202話 永遠の愛をあなたに

 

 別れの挨拶に来てくれたアリエルさんから、キスをされた。


 紛う事なきマウストゥマウスで。


 キス!?

 なんで!?

 え、うわ、アリエルさんの唇柔らか――違う違う!!


 どういうことだ!?

 

 突然のことで思考が追い付かず、驚きのあまり後ろに下がって逃れようとするが、いつの間にか首に腕を回されて抱き寄せられて、さらに密着することになった。


 あああああああああ!!!?


 キスの衝撃だけでお腹一杯なのに、アリエルさんの豊かな二つの膨らみが俺の胸に押しつぶされた。
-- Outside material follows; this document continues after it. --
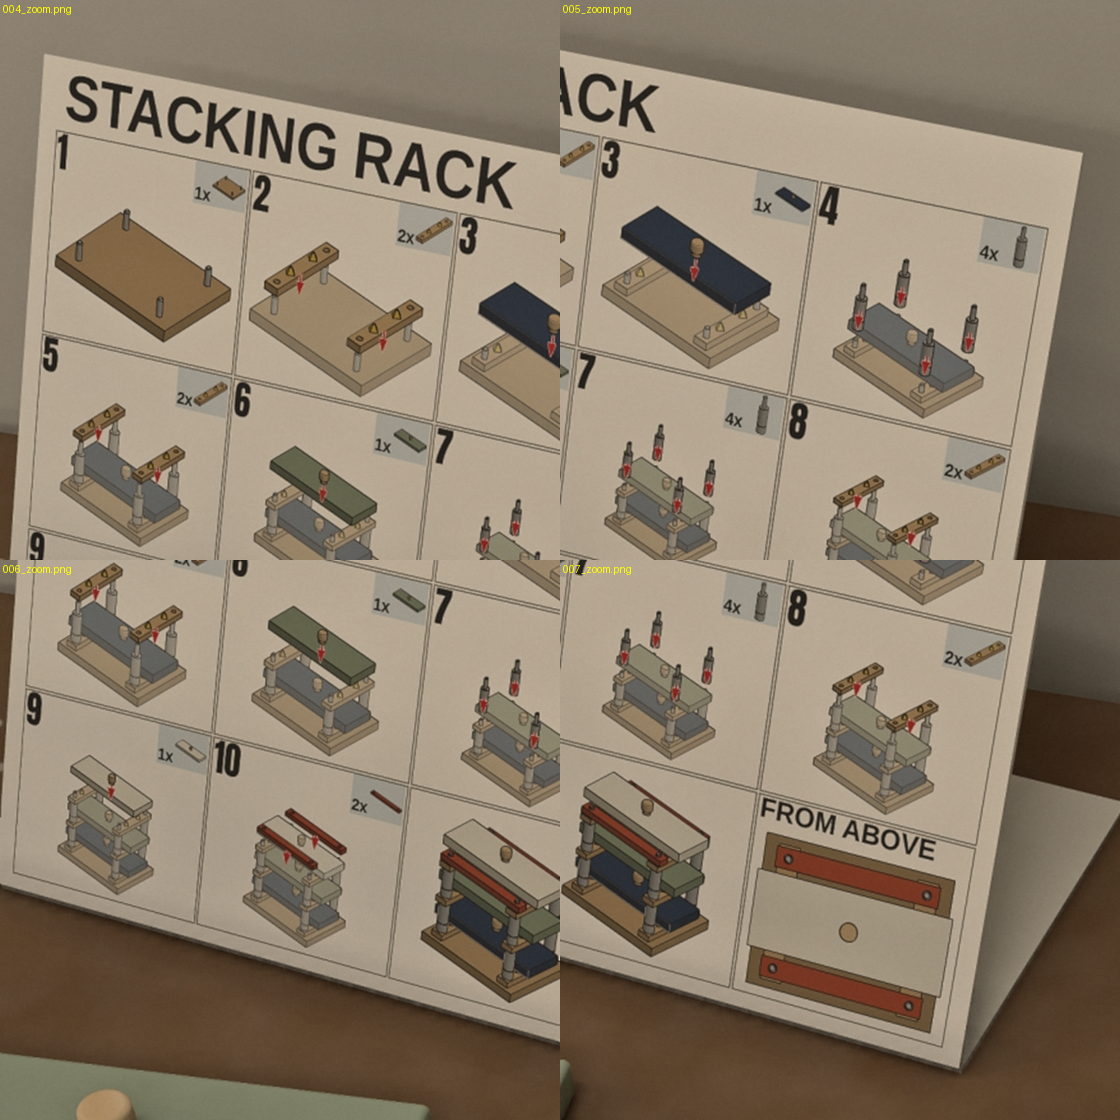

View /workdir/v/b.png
 その極上の柔らかさがダイレクトに体に伝わって、一層全身が硬直した。


 接地面積が手で鷲掴みにした時の比じゃない分、俺の頭は益々混乱を極めた。


「(ニコッ)――ん、ちゅる……」

「ん? ん゛ん゛ぅ!!?」


 ふとゼロ距離のアリエルさんと目が合い、死ぬほど魅力的な視線を向けられたかと思うと、彼女は俺の口の中に自分の舌を割り込ませてああああああああああぁぁぁぁぁぁぁぁぁっっっっ!!!!!????


 舌ぁっ!?

 え、ちょ、ま、これ、ディープ――。

 ぉ、ま、あ、アリエルさんの唾液……美味し――待て待て待て待て!!?


 アンタ聖女だろ!?

 なんでそんなキスの方法を知ってるんだ!?

 ちょおお、おい、待って、舌で俺の舌を嬲らないでっ!?

 ピチャピチャ音を立てないでっ!? 

 無駄にテクいよぉっ!!


 す、吸われるっ!

 魂とか内臓とか、俺の中にある色々が吸われるっ!?

 

 完全にショートした頭でロクな抵抗など出来るはずも無く、アリエルさんから受けた濃厚な大人のキスは実時間十五秒ぐらいだったのにも関わらず、寿命が尽きるんじゃないかと思う程に長く感じた。


「――ん、はぁ……」


 やがて満足したのか、アリエルさんはゆっくりと俺を離した。


 その際、互いの口の間に銀の糸が垂れて、アリエルさんは勿体無いとばかりにそれを指で掬って、ぺろりと舐めとった。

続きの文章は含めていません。